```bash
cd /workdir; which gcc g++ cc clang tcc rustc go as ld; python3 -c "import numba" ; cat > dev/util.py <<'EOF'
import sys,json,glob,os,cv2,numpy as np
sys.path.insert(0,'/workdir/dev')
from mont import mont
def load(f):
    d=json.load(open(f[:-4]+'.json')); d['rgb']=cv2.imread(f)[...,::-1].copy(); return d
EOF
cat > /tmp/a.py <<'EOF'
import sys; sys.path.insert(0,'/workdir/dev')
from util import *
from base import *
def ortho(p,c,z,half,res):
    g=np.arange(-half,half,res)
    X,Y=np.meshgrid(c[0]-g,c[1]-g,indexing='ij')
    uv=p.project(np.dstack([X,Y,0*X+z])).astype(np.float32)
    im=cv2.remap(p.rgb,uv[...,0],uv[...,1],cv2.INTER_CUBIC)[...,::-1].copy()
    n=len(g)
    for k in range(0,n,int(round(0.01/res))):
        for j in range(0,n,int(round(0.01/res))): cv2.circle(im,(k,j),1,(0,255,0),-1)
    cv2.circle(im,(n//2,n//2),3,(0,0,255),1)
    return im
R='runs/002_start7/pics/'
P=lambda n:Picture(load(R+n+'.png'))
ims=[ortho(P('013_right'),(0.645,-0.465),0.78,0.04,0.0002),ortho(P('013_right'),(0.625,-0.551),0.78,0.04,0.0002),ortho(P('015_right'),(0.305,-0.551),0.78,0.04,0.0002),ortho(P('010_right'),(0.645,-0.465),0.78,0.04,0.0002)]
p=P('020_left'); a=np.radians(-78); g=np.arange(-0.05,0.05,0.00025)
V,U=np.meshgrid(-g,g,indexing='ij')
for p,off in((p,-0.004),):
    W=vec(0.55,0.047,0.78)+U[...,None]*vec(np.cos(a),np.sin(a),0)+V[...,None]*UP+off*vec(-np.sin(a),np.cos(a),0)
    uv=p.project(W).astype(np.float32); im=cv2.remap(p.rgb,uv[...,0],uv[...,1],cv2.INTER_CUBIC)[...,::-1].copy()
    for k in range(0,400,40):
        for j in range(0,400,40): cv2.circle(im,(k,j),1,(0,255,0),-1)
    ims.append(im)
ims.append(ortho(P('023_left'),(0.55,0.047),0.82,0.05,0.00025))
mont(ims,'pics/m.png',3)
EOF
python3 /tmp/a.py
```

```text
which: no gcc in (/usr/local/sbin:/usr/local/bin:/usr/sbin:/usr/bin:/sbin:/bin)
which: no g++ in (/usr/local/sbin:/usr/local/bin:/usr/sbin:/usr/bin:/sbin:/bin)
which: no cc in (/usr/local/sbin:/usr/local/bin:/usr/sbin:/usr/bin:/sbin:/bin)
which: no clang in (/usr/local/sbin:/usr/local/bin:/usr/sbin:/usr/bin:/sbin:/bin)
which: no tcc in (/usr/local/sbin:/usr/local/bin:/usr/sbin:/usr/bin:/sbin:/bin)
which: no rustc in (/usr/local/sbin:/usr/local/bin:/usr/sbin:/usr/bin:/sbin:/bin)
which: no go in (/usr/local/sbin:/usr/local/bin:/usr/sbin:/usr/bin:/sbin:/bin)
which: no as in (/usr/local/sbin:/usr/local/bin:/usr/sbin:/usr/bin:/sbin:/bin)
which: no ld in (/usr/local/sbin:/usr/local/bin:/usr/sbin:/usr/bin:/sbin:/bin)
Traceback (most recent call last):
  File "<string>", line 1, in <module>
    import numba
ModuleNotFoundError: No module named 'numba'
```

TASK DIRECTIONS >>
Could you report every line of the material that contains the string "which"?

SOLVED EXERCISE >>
cd /workdir; which gcc g++ cc clang tcc rustc go as ld; python3 -c "import numba" ; cat > dev/util.py <<'EOF'
which: no gcc in (/usr/local/sbin:/usr/local/bin:/usr/sbin:/usr/bin:/sbin:/bin)
which: no g++ in (/usr/local/sbin:/usr/local/bin:/usr/sbin:/usr/bin:/sbin:/bin)
which: no cc in (/usr/local/sbin:/usr/local/bin:/usr/sbin:/usr/bin:/sbin:/bin)
which: no clang in (/usr/local/sbin:/usr/local/bin:/usr/sbin:/usr/bin:/sbin:/bin)
which: no tcc in (/usr/local/sbin:/usr/local/bin:/usr/sbin:/usr/bin:/sbin:/bin)
which: no rustc in (/usr/local/sbin:/usr/local/bin:/usr/sbin:/usr/bin:/sbin:/bin)
which: no go in (/usr/local/sbin:/usr/local/bin:/usr/sbin:/usr/bin:/sbin:/bin)
which: no as in (/usr/local/sbin:/usr/local/bin:/usr/sbin:/usr/bin:/sbin:/bin)
which: no ld in (/usr/local/sbin:/usr/local/bin:/usr/sbin:/usr/bin:/sbin:/bin)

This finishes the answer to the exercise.